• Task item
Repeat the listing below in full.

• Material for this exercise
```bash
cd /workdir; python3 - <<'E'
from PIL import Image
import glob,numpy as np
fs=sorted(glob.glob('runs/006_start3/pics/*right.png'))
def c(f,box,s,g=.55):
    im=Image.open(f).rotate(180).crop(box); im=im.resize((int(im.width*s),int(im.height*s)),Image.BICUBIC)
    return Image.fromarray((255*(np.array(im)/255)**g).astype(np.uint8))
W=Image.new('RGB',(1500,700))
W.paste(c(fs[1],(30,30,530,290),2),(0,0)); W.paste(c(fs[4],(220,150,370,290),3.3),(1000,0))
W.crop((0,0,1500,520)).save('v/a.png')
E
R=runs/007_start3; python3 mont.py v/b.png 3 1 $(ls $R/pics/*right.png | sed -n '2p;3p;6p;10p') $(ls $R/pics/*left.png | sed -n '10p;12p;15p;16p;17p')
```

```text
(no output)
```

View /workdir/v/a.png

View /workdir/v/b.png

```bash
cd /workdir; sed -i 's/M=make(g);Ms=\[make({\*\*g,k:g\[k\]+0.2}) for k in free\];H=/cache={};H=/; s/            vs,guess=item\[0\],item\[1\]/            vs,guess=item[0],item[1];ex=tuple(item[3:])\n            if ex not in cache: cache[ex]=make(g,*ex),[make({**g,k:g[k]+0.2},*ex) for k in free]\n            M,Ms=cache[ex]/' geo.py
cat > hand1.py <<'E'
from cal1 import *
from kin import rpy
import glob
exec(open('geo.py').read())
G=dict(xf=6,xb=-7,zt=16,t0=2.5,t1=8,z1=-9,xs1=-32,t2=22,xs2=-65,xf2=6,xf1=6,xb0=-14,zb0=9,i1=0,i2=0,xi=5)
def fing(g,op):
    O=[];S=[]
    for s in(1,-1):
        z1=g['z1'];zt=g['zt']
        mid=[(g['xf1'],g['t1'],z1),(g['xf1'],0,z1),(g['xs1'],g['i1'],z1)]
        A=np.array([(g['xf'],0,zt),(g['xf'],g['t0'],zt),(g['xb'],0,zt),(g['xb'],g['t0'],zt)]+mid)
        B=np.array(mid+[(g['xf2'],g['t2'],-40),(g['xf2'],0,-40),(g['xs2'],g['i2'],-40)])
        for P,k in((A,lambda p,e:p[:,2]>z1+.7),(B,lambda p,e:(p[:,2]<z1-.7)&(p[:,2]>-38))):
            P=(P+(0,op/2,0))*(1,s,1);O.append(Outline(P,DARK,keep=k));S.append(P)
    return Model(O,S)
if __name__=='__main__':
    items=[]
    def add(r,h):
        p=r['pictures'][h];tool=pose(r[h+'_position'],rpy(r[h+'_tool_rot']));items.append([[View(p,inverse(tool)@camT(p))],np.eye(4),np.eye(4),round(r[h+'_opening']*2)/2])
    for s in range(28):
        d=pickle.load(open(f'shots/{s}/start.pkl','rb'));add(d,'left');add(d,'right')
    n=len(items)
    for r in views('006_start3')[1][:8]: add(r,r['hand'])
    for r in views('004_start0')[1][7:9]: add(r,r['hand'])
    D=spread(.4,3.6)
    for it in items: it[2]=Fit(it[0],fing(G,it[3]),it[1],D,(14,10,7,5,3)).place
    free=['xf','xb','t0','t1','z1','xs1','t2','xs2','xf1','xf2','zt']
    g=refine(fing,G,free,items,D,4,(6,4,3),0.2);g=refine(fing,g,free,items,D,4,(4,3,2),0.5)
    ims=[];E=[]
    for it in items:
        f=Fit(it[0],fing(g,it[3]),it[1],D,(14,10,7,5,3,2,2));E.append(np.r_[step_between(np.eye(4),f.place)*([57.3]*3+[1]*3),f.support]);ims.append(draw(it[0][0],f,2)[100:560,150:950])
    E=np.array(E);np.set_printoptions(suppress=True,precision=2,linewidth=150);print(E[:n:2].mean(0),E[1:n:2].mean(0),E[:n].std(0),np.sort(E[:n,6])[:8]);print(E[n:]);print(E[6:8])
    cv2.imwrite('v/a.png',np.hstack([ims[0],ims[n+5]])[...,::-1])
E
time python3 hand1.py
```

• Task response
```bash
cd /workdir; python3 - <<'E'
from PIL import Image
import glob,numpy as np
fs=sorted(glob.glob('runs/006_start3/pics/*right.png'))
def c(f,box,s,g=.55):
    im=Image.open(f).rotate(180).crop(box); im=im.resize((int(im.width*s),int(im.height*s)),Image.BICUBIC)
    return Image.fromarray((255*(np.array(im)/255)**g).astype(np.uint8))
W=Image.new('RGB',(1500,700))
W.paste(c(fs[1],(30,30,530,290),2),(0,0)); W.paste(c(fs[4],(220,150,370,290),3.3),(1000,0))
W.crop((0,0,1500,520)).save('v/a.png')
E
R=runs/007_start3; python3 mont.py v/b.png 3 1 $(ls $R/pics/*right.png | sed -n '2p;3p;6p;10p') $(ls $R/pics/*left.png | sed -n '10p;12p;15p;16p;17p')
```

```text
(no output)
```

View /workdir/v/a.png

View /workdir/v/b.png

```bash
cd /workdir; sed -i 's/M=make(g);Ms=\[make({\*\*g,k:g\[k\]+0.2}) for k in free\];H=/cache={};H=/; s/            vs,guess=item\[0\],item\[1\]/            vs,guess=item[0],item[1];ex=tuple(item[3:])\n            if ex not in cache: cache[ex]=make(g,*ex),[make({**g,k:g[k]+0.2},*ex) for k in free]\n            M,Ms=cache[ex]/' geo.py
cat > hand1.py <<'E'
from cal1 import *
from kin import rpy
import glob
exec(open('geo.py').read())
G=dict(xf=6,xb=-7,zt=16,t0=2.5,t1=8,z1=-9,xs1=-32,t2=22,xs2=-65,xf2=6,xf1=6,xb0=-14,zb0=9,i1=0,i2=0,xi=5)
def fing(g,op):
    O=[];S=[]
    for s in(1,-1):
        z1=g['z1'];zt=g['zt']
        mid=[(g['xf1'],g['t1'],z1),(g['xf1'],0,z1),(g['xs1'],g['i1'],z1)]
        A=np.array([(g['xf'],0,zt),(g['xf'],g['t0'],zt),(g['xb'],0,zt),(g['xb'],g['t0'],zt)]+mid)
        B=np.array(mid+[(g['xf2'],g['t2'],-40),(g['xf2'],0,-40),(g['xs2'],g['i2'],-40)])
        for P,k in((A,lambda p,e:p[:,2]>z1+.7),(B,lambda p,e:(p[:,2]<z1-.7)&(p[:,2]>-38))):
            P=(P+(0,op/2,0))*(1,s,1);O.append(Outline(P,DARK,keep=k));S.append(P)
    return Model(O,S)
if __name__=='__main__':
    items=[]
    def add(r,h):
        p=r['pictures'][h];tool=pose(r[h+'_position'],rpy(r[h+'_tool_rot']));items.append([[View(p,inverse(tool)@camT(p))],np.eye(4),np.eye(4),round(r[h+'_opening']*2)/2])
    for s in range(28):
        d=pickle.load(open(f'shots/{s}/start.pkl','rb'));add(d,'left');add(d,'right')
    n=len(items)
    for r in views('006_start3')[1][:8]: add(r,r['hand'])
    for r in views('004_start0')[1][7:9]: add(r,r['hand'])
    D=spread(.4,3.6)
    for it in items: it[2]=Fit(it[0],fing(G,it[3]),it[1],D,(14,10,7,5,3)).place
    free=['xf','xb','t0','t1','z1','xs1','t2','xs2','xf1','xf2','zt']
    g=refine(fing,G,free,items,D,4,(6,4,3),0.2);g=refine(fing,g,free,items,D,4,(4,3,2),0.5)
    ims=[];E=[]
    for it in items:
        f=Fit(it[0],fing(g,it[3]),it[1],D,(14,10,7,5,3,2,2));E.append(np.r_[step_between(np.eye(4),f.place)*([57.3]*3+[1]*3),f.support]);ims.append(draw(it[0][0],f,2)[100:560,150:950])
    E=np.array(E);np.set_printoptions(suppress=True,precision=2,linewidth=150);print(E[:n:2].mean(0),E[1:n:2].mean(0),E[:n].std(0),np.sort(E[:n,6])[:8]);print(E[n:]);print(E[6:8])
    cv2.imwrite('v/a.png',np.hstack([ims[0],ims[n+5]])[...,::-1])
E
time python3 hand1.py
```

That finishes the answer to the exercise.